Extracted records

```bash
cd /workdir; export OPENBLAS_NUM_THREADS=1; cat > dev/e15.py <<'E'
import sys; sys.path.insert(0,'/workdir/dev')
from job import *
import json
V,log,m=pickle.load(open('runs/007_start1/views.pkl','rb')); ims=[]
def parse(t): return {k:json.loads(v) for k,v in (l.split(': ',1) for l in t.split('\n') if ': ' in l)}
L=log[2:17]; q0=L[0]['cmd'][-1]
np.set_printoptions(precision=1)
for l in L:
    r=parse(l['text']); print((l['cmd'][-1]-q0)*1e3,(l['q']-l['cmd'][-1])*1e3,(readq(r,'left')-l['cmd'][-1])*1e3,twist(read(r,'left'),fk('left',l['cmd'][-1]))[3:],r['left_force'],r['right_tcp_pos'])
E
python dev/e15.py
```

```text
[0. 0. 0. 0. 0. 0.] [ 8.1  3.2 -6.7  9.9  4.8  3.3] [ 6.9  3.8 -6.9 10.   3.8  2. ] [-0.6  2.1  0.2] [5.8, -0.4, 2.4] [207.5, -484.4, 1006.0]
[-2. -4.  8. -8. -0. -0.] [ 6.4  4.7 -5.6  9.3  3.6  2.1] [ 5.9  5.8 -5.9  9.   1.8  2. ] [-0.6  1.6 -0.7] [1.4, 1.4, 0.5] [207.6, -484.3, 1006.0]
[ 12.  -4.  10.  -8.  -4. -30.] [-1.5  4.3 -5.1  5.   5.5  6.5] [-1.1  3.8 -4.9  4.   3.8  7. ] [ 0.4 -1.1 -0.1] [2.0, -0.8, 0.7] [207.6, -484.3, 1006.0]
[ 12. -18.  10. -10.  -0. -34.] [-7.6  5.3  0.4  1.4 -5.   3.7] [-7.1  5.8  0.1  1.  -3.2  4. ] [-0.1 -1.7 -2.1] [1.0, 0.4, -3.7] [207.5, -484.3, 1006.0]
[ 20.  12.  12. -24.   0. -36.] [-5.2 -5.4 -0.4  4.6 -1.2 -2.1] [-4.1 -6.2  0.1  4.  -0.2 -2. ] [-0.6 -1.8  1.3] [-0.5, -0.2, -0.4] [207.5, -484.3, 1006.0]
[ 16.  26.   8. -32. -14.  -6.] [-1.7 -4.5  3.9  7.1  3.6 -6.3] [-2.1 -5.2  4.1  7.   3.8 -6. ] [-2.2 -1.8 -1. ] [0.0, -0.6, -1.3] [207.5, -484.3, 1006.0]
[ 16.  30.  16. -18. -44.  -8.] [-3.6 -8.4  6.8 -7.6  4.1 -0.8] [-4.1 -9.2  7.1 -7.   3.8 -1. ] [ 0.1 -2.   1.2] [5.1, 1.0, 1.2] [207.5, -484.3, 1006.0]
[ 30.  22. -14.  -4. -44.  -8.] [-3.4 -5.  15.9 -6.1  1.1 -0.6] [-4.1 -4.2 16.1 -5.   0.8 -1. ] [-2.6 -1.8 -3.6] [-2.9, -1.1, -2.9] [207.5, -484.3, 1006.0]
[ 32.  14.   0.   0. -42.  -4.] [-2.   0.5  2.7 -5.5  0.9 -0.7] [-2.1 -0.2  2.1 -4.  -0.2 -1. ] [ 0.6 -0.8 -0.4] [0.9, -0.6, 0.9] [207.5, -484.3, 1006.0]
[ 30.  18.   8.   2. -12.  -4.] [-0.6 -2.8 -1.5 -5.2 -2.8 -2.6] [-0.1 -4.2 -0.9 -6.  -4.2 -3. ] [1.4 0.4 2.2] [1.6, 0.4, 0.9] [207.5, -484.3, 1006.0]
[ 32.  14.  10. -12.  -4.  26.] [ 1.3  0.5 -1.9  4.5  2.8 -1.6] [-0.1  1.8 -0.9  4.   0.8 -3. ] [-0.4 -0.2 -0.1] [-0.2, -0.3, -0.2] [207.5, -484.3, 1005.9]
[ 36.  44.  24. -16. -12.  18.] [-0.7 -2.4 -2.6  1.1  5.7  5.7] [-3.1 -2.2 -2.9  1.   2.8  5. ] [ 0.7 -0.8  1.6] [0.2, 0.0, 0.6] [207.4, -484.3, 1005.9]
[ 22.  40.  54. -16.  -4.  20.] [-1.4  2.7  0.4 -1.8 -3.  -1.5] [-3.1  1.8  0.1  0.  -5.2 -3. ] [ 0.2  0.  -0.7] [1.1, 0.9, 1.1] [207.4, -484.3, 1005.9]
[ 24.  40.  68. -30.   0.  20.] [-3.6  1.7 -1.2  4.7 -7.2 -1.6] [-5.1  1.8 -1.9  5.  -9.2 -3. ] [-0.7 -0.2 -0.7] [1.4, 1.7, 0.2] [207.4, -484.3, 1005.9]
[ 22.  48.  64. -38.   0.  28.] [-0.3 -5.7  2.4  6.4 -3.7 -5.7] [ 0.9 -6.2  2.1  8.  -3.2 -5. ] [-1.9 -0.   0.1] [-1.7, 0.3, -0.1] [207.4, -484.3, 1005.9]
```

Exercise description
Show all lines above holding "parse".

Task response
def parse(t): return {k:json.loads(v) for k,v in (l.split(': ',1) for l in t.split('\n') if ': ' in l)}
    r=parse(l['text']); print((l['cmd'][-1]-q0)*1e3,(l['q']-l['cmd'][-1])*1e3,(readq(r,'left')-l['cmd'][-1])*1e3,twist(read(r,'left'),fk('left',l['cmd'][-1]))[3:],r['left_force'],r['right_tcp_pos'])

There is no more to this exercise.